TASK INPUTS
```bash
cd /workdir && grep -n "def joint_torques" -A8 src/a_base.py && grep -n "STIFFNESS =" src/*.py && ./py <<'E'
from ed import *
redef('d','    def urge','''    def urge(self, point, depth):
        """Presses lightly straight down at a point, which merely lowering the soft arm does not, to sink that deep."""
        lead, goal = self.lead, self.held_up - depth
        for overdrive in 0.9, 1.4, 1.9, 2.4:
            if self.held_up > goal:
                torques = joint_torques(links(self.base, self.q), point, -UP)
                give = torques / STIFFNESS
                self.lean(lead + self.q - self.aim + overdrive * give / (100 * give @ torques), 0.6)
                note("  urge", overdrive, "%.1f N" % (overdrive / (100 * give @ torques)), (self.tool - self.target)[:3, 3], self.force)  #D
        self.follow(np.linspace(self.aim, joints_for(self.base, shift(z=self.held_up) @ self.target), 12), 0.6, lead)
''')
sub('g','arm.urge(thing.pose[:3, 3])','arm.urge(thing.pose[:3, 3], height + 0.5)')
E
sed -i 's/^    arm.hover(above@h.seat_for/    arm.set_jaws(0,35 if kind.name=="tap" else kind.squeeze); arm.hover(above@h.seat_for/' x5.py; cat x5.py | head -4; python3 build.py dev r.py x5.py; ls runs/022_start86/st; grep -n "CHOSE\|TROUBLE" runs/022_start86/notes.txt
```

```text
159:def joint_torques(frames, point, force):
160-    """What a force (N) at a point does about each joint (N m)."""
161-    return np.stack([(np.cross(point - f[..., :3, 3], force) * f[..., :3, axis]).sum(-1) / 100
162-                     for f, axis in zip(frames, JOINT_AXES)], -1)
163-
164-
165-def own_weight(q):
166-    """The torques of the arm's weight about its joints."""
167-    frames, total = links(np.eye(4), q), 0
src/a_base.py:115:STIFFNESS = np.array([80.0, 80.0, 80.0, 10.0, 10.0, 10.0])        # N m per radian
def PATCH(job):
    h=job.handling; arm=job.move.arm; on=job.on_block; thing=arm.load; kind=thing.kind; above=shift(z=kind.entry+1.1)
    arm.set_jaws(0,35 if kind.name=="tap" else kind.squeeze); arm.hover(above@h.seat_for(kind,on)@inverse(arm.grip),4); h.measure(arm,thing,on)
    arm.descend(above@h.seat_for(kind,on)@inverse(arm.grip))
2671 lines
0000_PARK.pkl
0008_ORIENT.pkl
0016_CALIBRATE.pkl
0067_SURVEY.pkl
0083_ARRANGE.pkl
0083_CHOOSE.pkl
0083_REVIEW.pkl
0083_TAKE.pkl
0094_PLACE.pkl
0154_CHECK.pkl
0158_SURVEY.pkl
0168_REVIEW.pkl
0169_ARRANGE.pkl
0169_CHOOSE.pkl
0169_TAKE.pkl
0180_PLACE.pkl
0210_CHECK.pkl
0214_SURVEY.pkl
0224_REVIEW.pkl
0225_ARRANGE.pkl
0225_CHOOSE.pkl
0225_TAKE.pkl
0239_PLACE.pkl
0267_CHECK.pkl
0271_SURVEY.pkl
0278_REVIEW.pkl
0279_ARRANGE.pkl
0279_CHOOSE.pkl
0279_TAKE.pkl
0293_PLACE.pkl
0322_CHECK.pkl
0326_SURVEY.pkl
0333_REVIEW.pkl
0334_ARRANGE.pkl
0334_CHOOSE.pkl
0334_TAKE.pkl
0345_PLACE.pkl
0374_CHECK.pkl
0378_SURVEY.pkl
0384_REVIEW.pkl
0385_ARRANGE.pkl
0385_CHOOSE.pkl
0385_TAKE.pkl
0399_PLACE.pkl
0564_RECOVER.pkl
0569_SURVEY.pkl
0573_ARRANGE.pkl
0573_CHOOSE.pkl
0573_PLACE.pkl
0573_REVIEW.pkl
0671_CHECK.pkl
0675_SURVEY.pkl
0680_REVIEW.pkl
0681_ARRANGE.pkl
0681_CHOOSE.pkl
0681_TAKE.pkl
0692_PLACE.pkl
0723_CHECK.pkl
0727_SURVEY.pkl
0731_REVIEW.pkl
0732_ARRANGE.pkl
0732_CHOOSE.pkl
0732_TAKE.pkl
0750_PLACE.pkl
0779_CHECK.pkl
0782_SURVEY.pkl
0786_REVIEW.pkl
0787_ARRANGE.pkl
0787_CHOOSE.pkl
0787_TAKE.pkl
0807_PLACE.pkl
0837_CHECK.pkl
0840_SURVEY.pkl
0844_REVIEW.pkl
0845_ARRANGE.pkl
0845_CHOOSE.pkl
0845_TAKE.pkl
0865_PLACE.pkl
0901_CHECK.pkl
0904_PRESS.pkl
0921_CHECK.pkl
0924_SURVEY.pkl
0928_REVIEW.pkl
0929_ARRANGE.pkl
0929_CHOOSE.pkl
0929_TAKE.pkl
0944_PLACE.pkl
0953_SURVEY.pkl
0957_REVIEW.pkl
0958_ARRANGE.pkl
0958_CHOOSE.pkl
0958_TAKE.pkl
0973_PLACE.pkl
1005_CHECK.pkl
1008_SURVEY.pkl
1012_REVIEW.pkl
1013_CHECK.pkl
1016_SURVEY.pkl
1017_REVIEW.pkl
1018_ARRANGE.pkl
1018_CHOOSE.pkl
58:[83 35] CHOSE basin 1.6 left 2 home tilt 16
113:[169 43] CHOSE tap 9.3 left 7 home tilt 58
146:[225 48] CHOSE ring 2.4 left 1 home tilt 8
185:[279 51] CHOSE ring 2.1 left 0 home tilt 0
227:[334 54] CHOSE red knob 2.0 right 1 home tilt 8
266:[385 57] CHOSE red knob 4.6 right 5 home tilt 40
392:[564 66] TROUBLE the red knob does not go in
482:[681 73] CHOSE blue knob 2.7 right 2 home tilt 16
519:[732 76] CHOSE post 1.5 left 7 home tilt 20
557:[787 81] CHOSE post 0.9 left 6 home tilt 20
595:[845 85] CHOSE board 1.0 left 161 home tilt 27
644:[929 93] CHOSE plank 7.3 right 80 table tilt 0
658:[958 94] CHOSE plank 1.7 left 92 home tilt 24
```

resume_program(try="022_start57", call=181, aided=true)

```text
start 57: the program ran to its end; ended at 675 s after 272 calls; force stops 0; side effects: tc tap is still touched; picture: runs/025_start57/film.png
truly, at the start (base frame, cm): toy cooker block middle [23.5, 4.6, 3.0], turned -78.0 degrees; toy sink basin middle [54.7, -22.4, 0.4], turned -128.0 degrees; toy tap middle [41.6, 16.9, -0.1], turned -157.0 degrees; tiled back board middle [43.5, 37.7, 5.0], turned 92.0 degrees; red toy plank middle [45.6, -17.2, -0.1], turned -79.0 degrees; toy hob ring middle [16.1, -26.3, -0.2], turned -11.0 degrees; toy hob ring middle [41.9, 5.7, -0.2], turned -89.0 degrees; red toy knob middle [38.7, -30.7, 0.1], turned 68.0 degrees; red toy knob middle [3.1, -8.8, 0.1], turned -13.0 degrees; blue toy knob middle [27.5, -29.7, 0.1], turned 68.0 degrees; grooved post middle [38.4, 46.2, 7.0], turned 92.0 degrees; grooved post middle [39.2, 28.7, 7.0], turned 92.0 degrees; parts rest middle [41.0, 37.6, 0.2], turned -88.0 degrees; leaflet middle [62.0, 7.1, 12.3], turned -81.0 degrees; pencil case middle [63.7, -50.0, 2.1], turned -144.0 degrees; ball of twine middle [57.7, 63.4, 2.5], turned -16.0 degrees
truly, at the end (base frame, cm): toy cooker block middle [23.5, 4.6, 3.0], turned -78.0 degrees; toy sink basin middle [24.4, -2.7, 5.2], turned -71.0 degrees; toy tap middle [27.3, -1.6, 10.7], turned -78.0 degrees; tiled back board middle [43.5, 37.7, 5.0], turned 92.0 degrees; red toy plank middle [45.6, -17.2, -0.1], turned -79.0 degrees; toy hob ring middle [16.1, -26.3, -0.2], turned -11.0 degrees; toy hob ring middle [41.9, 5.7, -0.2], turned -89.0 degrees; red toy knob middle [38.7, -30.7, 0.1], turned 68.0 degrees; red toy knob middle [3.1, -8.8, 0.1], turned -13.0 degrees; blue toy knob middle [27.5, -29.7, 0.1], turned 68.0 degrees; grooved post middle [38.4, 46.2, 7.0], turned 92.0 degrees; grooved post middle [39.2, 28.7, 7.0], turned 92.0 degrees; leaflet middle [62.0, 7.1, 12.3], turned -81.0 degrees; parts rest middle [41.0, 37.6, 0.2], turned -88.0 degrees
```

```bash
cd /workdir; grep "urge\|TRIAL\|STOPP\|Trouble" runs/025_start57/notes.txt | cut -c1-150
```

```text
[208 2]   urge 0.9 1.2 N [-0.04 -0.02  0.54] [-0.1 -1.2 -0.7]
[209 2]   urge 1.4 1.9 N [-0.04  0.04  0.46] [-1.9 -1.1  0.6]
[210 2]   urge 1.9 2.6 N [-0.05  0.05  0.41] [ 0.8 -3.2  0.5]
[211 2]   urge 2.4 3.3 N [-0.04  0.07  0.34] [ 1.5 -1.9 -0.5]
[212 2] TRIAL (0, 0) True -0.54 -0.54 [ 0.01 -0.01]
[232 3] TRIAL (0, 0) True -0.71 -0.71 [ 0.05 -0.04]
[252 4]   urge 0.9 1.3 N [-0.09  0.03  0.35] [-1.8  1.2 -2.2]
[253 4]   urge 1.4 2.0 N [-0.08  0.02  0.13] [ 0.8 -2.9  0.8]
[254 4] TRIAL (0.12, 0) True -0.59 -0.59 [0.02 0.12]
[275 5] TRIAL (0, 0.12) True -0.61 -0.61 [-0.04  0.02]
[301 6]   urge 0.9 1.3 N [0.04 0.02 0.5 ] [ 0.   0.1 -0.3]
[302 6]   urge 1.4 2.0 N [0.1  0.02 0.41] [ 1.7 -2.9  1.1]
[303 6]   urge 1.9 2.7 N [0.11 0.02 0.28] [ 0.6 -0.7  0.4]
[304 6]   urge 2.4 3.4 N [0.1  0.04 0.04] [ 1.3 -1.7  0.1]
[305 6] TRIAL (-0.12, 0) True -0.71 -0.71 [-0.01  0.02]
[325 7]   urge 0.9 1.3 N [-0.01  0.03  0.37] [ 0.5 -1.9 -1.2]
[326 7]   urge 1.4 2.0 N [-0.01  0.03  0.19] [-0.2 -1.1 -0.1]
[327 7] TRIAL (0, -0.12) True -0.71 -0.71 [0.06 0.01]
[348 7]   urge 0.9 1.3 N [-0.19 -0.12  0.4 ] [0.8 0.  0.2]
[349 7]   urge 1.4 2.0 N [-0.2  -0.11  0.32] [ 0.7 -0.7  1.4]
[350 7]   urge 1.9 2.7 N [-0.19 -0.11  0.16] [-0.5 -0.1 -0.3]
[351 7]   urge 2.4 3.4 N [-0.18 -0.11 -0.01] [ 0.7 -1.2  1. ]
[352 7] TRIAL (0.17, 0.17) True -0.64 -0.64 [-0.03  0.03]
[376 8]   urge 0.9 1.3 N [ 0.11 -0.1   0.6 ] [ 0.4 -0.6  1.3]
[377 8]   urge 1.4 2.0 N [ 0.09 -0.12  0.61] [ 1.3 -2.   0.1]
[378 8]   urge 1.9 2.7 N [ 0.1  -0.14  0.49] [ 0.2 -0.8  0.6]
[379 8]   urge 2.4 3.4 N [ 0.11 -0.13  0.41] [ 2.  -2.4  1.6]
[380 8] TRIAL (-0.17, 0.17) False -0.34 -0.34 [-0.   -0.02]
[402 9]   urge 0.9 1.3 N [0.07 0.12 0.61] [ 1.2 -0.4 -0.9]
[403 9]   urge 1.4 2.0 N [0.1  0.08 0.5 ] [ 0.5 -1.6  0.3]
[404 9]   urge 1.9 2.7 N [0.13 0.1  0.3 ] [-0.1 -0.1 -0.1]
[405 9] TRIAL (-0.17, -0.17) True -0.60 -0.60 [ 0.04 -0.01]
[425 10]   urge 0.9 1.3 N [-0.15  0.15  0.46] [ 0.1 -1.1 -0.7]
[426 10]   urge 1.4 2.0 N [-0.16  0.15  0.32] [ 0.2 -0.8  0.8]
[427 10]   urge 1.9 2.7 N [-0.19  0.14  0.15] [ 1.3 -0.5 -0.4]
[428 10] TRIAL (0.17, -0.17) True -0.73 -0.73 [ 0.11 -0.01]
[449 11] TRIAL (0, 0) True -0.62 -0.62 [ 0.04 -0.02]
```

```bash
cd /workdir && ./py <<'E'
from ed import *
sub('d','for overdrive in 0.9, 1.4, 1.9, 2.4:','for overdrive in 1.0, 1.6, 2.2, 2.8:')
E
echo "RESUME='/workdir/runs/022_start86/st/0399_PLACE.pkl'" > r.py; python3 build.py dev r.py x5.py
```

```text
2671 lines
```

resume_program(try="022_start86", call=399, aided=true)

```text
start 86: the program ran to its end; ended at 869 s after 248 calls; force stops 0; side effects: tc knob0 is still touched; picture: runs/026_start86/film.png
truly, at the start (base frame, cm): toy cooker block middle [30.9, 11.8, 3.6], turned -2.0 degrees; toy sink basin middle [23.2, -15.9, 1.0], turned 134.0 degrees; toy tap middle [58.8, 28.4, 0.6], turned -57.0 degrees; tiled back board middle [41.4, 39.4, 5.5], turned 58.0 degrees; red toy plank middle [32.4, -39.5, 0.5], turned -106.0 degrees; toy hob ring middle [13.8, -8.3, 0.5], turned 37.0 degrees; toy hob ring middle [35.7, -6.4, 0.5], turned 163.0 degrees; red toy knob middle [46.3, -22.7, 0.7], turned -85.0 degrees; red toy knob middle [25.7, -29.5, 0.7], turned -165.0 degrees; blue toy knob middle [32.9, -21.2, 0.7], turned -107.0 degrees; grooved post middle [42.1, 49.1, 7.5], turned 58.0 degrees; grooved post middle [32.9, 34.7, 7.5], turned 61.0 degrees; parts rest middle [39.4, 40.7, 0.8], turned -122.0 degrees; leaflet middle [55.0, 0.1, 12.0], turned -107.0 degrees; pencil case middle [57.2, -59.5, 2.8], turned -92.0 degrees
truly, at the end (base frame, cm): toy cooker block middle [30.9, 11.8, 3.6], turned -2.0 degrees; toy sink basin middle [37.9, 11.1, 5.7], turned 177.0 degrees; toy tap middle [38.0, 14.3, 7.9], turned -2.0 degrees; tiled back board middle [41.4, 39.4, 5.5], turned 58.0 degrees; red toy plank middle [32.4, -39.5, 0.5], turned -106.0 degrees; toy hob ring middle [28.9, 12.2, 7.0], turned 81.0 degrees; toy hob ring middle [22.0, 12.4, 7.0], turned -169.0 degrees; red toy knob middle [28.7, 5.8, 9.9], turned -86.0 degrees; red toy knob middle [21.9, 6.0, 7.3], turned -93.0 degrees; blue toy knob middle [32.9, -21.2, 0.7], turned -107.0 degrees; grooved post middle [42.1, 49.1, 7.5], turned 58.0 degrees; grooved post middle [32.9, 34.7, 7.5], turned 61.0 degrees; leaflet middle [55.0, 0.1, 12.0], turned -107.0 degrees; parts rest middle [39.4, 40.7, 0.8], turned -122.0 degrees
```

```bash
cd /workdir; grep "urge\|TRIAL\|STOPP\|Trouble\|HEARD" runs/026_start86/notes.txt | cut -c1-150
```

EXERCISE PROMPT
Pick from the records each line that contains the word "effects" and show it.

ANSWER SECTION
start 57: the program ran to its end; ended at 675 s after 272 calls; force stops 0; side effects: tc tap is still touched; picture: runs/025_start57/film.png
start 86: the program ran to its end; ended at 869 s after 248 calls; force stops 0; side effects: tc knob0 is still touched; picture: runs/026_start86/film.png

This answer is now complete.